Regia:Thongkonthun Youngyooth

Cast e credits:
Sceneggiatura: Youngyooth Thongkonthun, Jira Maligool, Visuthichai Boonyakarinjana; fotografia: Jira Maligool; musiche: Amornbhong Methakunavudh; montaggio: Sunij Asavinikul; scenografia: Narucha Vijitvarit; costumi: Ekasith Meeprasertsakul; interpreti: Jesdaporn Pholdee (Chai), Chaicharn Nimpulsawasdi (Jung), Giorgio Maiocchi (Nong), Kokkorn Benjathikoon (Pia), Sahaphap Tor (Mon), Ekachai Buranapanit (Wit), Shiriohana Hongsopon (Bee), Phomsit Sitthijamroenkhun (Aprile), Sutthipong Sitthijamroenkhun (Maggio), Anucha Chatkaew (Giugno); produzione: Tai Entertainment; distribuzione: Sharada; origine: Tailandia, 2000; durata: 104’.

Trama:La vera storia di una squadra maschile tailandese di pallavolo, formata principalmente da gay, travestiti e transessuali, che si trova a gareggiare per la finale del campionato nazionale del 1996. Mon, giocatore di grande talento, è costantemente escluso dalle selezioni di varie squadre a causa della sua omosessualità.
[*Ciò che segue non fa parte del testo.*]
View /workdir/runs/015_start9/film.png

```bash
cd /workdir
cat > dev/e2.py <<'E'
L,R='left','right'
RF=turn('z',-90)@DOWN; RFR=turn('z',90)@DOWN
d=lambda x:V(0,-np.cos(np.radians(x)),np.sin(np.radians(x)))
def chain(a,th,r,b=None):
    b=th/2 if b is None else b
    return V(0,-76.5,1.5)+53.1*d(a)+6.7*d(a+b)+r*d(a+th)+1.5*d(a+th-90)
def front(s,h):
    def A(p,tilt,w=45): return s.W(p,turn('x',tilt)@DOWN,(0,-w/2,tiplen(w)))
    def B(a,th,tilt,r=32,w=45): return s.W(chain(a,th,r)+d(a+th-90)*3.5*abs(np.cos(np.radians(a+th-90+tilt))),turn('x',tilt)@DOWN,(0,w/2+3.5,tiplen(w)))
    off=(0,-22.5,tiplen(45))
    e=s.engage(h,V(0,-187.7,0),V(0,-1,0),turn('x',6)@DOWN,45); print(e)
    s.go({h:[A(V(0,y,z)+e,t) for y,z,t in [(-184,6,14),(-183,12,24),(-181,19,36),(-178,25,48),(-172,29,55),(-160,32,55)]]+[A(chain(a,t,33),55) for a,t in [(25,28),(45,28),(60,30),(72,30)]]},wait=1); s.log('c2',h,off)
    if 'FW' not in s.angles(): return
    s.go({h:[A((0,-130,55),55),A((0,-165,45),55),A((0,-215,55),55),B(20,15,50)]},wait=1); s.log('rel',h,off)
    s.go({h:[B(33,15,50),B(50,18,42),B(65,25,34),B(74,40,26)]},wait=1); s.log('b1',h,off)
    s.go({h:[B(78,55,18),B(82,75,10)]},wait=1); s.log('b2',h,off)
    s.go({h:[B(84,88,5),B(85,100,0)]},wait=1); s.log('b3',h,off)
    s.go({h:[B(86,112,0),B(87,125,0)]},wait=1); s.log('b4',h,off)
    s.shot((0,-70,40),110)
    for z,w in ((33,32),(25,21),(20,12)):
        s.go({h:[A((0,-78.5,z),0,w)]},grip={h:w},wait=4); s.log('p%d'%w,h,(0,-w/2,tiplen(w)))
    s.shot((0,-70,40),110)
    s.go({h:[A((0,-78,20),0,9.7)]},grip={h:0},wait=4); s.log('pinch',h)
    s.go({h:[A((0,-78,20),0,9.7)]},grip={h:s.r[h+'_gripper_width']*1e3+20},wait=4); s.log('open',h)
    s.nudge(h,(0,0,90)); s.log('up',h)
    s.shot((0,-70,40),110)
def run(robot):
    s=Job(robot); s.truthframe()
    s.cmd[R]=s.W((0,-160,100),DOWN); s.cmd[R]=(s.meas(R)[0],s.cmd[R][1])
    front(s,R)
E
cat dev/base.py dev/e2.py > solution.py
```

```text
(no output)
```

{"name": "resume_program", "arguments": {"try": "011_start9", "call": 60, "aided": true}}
Anche Jung, il suo miglior amico, ha sperimentato l’umiliazione di non superare le selezioni solo perchè gay, ma in compenso è più ottimista. Le cose per loro cambiano quando viene assunta l’allenatrice Bee per mettere insieme una squadra vincente. Bee include Jung e Mon nella selezione che dovrà partecipare al campionato, ma gli altri giocatori si ribellano. Decisa a perseguire il suo obiettivo, Bee chiede a Mon di trovare tra i suoi amici dei validi giocatori. Passano la selezione Nong, un sergente militare gay, Pia, la star transessuale di uno show di cabaret, Chat, il fidanzato di Pia, e Wit, la cui famiglia non sa che è gay.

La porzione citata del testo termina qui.